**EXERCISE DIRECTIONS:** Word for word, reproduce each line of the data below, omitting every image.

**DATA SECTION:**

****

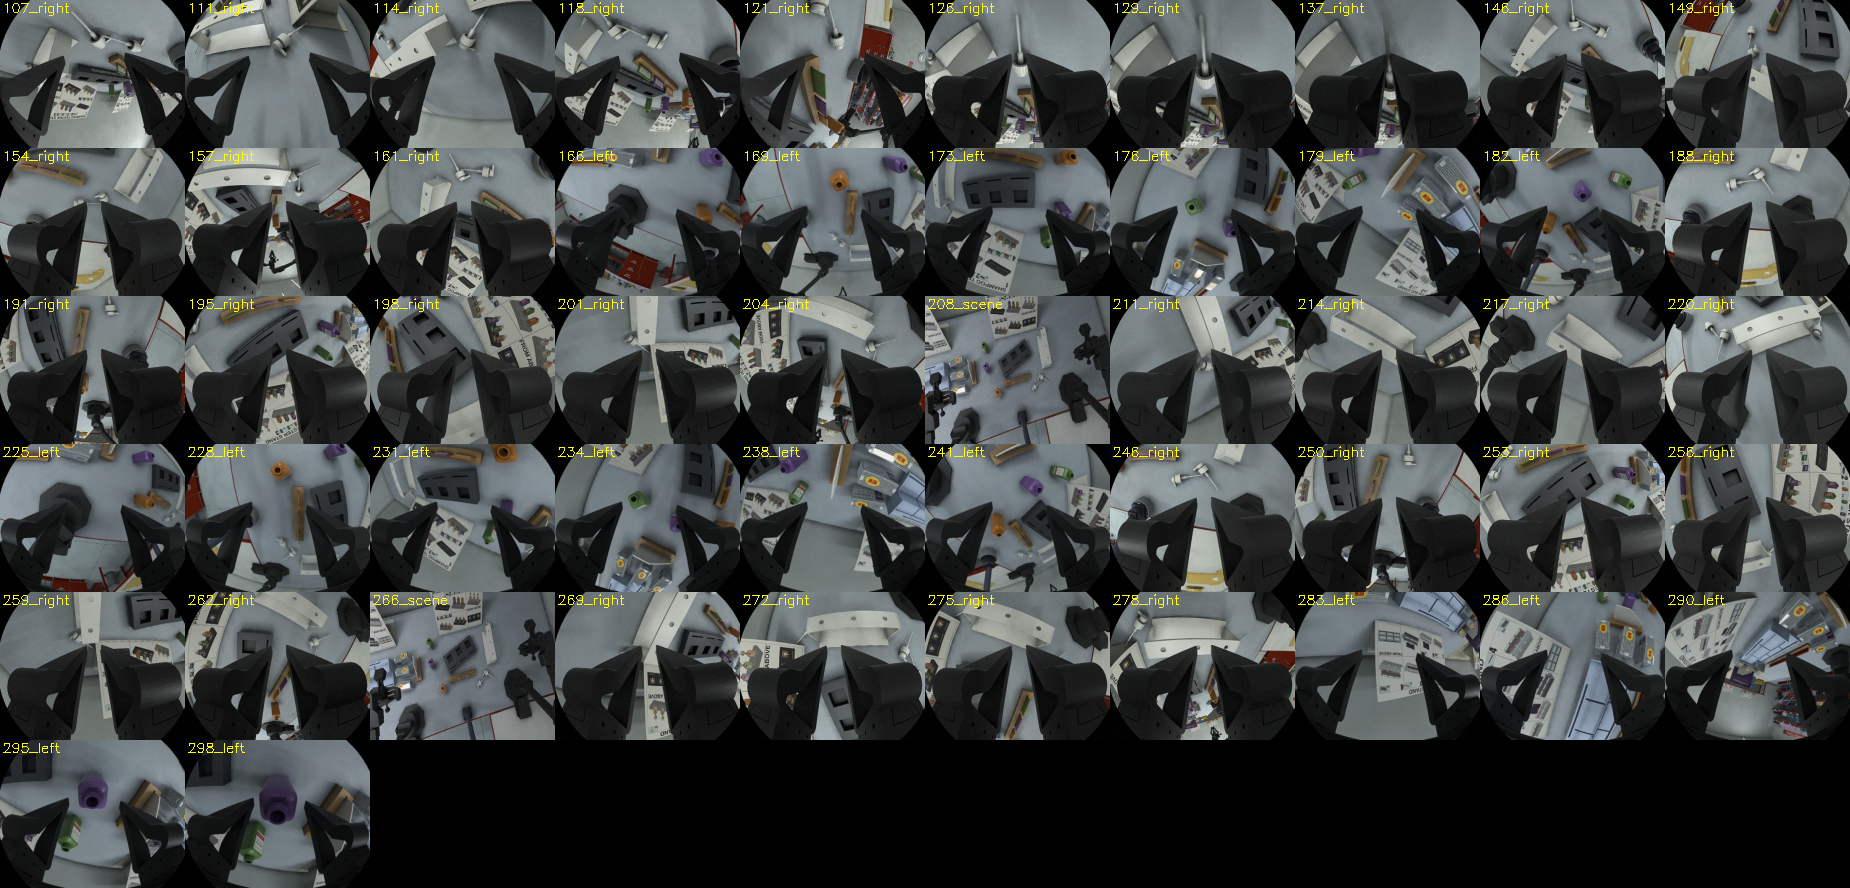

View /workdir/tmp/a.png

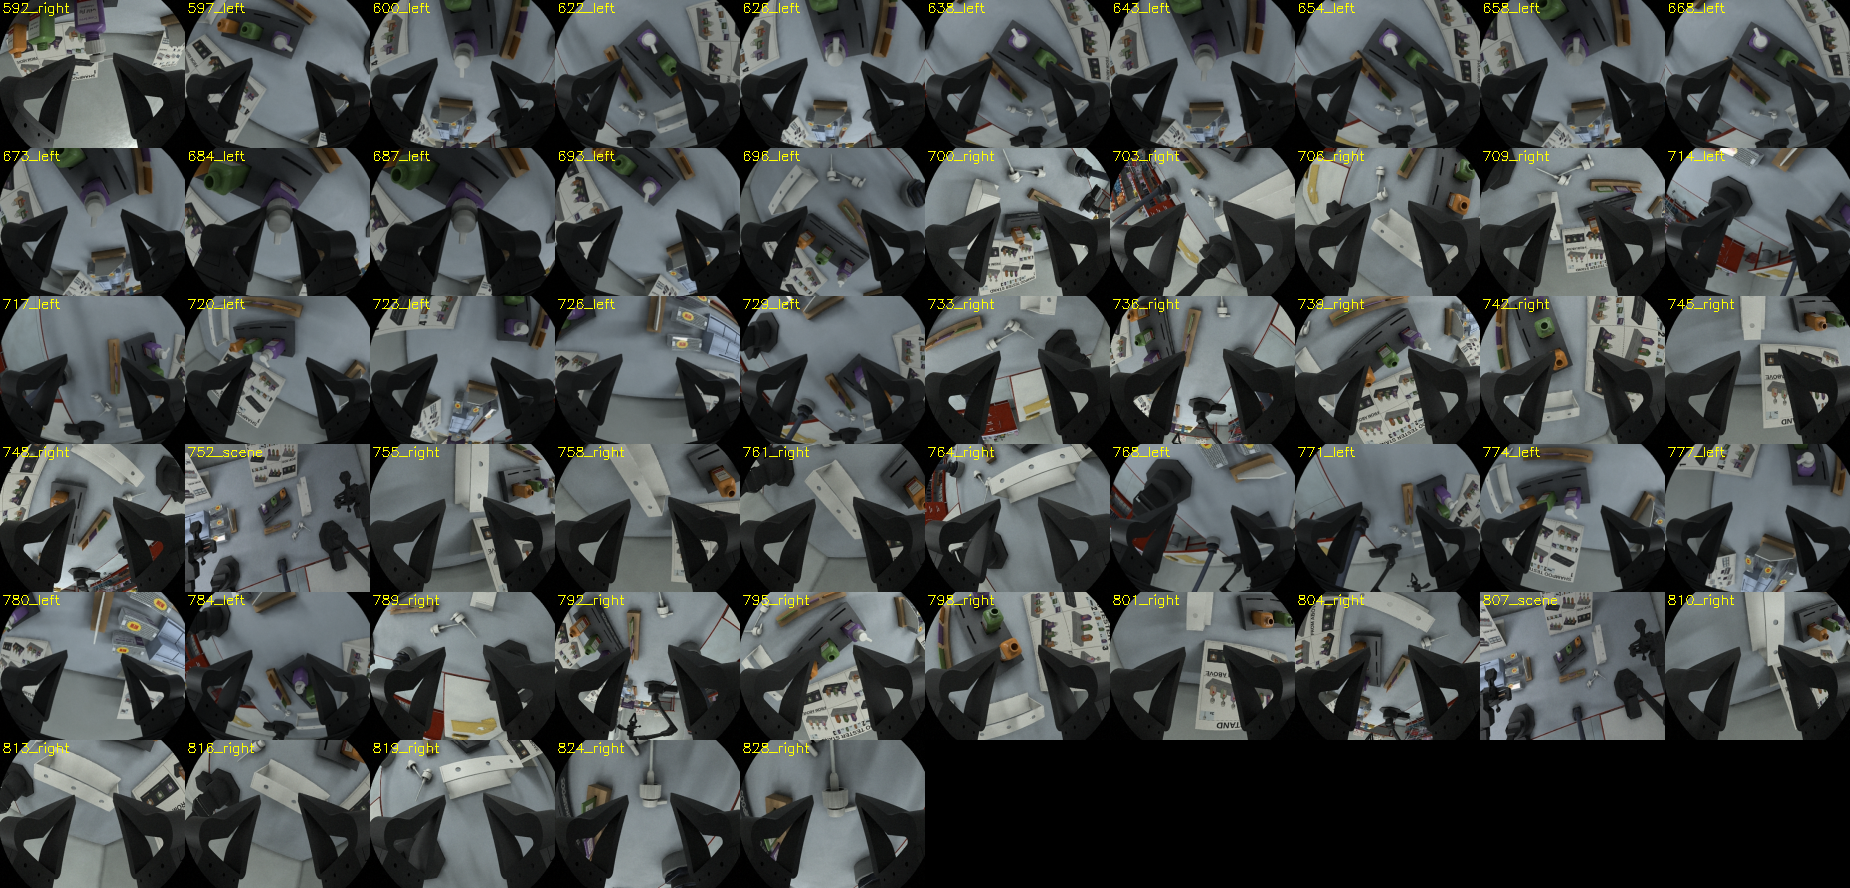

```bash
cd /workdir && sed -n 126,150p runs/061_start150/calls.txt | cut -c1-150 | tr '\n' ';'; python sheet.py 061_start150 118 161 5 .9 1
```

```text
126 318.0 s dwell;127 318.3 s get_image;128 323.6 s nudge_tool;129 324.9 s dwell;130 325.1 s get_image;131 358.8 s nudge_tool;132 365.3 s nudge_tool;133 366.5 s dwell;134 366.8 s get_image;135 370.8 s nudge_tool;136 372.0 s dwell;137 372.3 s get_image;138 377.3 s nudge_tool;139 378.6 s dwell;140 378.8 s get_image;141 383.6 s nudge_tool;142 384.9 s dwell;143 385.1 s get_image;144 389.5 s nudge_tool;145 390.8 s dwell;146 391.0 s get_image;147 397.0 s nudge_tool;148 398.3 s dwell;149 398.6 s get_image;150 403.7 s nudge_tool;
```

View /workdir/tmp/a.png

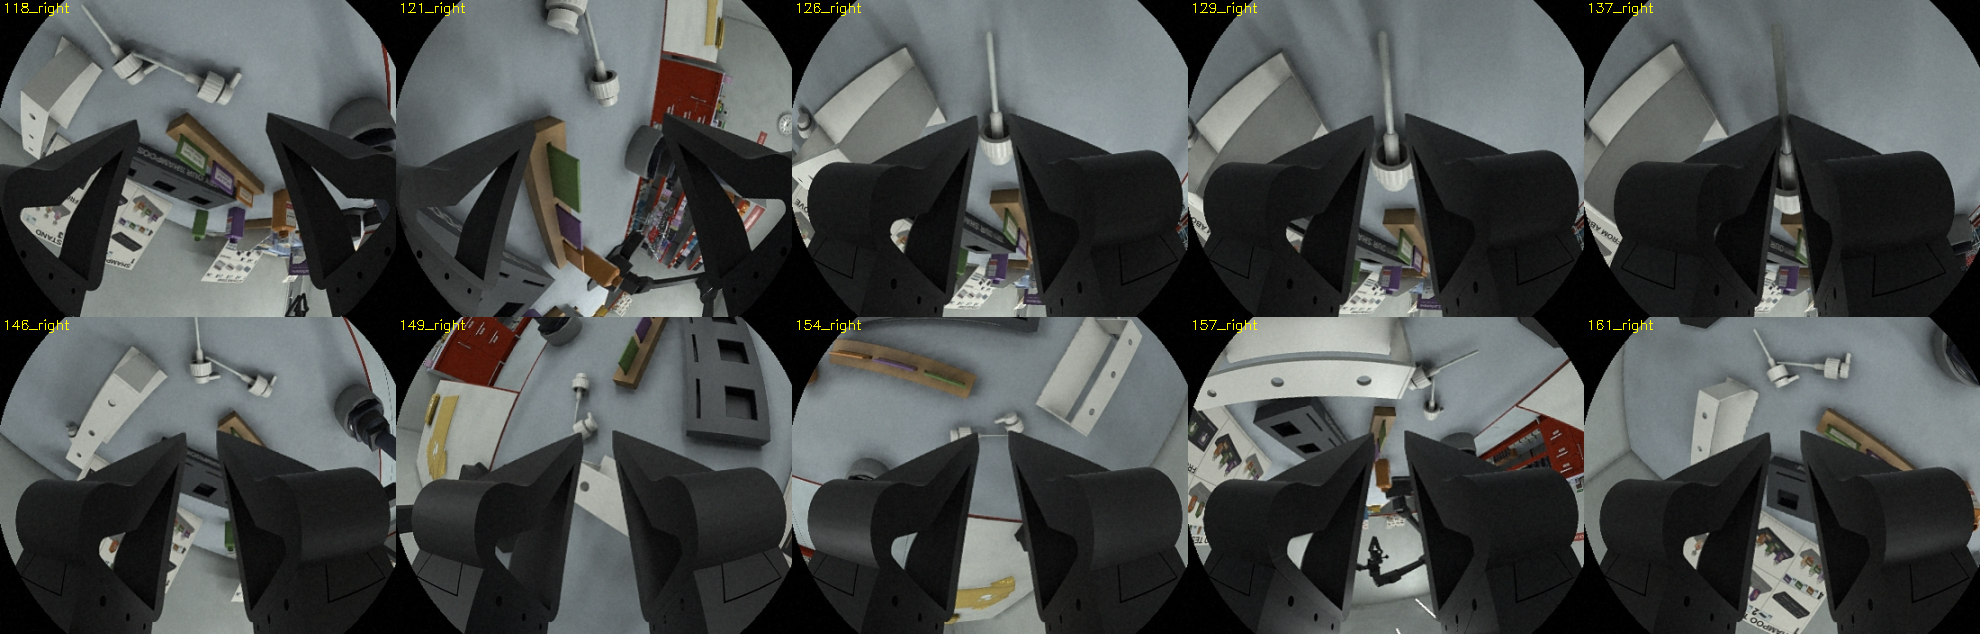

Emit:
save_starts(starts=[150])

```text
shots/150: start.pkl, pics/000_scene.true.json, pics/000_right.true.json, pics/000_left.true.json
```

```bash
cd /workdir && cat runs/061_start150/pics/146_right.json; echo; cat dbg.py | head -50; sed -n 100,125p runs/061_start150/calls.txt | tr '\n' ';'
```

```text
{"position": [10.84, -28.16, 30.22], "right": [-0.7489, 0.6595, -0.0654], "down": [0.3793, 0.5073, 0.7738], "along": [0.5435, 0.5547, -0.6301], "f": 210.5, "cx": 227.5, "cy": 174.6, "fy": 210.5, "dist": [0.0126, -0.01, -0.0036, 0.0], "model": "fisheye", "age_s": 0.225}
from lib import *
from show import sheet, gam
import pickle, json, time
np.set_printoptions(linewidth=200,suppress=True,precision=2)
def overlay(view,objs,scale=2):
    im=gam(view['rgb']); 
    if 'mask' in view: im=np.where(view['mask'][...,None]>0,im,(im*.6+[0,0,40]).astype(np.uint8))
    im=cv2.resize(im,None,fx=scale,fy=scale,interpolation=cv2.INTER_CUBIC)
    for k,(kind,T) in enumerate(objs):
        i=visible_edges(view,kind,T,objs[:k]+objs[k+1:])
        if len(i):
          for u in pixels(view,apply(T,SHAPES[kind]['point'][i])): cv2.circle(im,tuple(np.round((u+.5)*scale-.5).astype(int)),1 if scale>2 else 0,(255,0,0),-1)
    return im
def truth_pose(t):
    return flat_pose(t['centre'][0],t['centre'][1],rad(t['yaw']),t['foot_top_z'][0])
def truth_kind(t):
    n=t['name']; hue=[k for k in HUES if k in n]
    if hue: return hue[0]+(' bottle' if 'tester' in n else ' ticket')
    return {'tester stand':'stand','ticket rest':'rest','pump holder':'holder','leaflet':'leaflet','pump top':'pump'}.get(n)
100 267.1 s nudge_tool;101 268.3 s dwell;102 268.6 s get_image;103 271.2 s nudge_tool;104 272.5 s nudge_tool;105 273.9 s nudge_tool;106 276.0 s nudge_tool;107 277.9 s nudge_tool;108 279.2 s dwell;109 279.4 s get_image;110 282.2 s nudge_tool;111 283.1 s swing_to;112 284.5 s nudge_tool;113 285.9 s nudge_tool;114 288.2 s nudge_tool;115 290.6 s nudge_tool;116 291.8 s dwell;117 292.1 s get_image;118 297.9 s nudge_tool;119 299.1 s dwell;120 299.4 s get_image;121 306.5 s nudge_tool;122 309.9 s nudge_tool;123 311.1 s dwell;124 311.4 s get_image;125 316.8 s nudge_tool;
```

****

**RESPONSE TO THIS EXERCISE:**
View /workdir/tmp/a.png


```bash
cd /workdir && sed -n 126,150p runs/061_start150/calls.txt | cut -c1-150 | tr '\n' ';'; python sheet.py 061_start150 118 161 5 .9 1
```

```text
126 318.0 s dwell;127 318.3 s get_image;128 323.6 s nudge_tool;129 324.9 s dwell;130 325.1 s get_image;131 358.8 s nudge_tool;132 365.3 s nudge_tool;133 366.5 s dwell;134 366.8 s get_image;135 370.8 s nudge_tool;136 372.0 s dwell;137 372.3 s get_image;138 377.3 s nudge_tool;139 378.6 s dwell;140 378.8 s get_image;141 383.6 s nudge_tool;142 384.9 s dwell;143 385.1 s get_image;144 389.5 s nudge_tool;145 390.8 s dwell;146 391.0 s get_image;147 397.0 s nudge_tool;148 398.3 s dwell;149 398.6 s get_image;150 403.7 s nudge_tool;
```

View /workdir/tmp/a.png


Emit:
save_starts(starts=[150])

```text
shots/150: start.pkl, pics/000_scene.true.json, pics/000_right.true.json, pics/000_left.true.json
```

```bash
cd /workdir && cat runs/061_start150/pics/146_right.json; echo; cat dbg.py | head -50; sed -n 100,125p runs/061_start150/calls.txt | tr '\n' ';'
```

```text
{"position": [10.84, -28.16, 30.22], "right": [-0.7489, 0.6595, -0.0654], "down": [0.3793, 0.5073, 0.7738], "along": [0.5435, 0.5547, -0.6301], "f": 210.5, "cx": 227.5, "cy": 174.6, "fy": 210.5, "dist": [0.0126, -0.01, -0.0036, 0.0], "model": "fisheye", "age_s": 0.225}
from lib import *
from show import sheet, gam
import pickle, json, time
np.set_printoptions(linewidth=200,suppress=True,precision=2)
def overlay(view,objs,scale=2):
    im=gam(view['rgb']); 
    if 'mask' in view: im=np.where(view['mask'][...,None]>0,im,(im*.6+[0,0,40]).astype(np.uint8))
    im=cv2.resize(im,None,fx=scale,fy=scale,interpolation=cv2.INTER_CUBIC)
    for k,(kind,T) in enumerate(objs):
        i=visible_edges(view,kind,T,objs[:k]+objs[k+1:])
        if len(i):
          for u in pixels(view,apply(T,SHAPES[kind]['point'][i])): cv2.circle(im,tuple(np.round((u+.5)*scale-.5).astype(int)),1 if scale>2 else 0,(255,0,0),-1)
    return im
def truth_pose(t):
    return flat_pose(t['centre'][0],t['centre'][1],rad(t['yaw']),t['foot_top_z'][0])
def truth_kind(t):
    n=t['name']; hue=[k for k in HUES if k in n]
    if hue: return hue[0]+(' bottle' if 'tester' in n else ' ticket')
    return {'tester stand':'stand','ticket rest':'rest','pump holder':'holder','leaflet':'leaflet','pump top':'pump'}.get(n)
100 267.1 s nudge_tool;101 268.3 s dwell;102 268.6 s get_image;103 271.2 s nudge_tool;104 272.5 s nudge_tool;105 273.9 s nudge_tool;106 276.0 s nudge_tool;107 277.9 s nudge_tool;108 279.2 s dwell;109 279.4 s get_image;110 282.2 s nudge_tool;111 283.1 s swing_to;112 284.5 s nudge_tool;113 285.9 s nudge_tool;114 288.2 s nudge_tool;115 290.6 s nudge_tool;116 291.8 s dwell;117 292.1 s get_image;118 297.9 s nudge_tool;119 299.1 s dwell;120 299.4 s get_image;121 306.5 s nudge_tool;122 309.9 s nudge_tool;123 311.1 s dwell;124 311.4 s get_image;125 316.8 s nudge_tool;
```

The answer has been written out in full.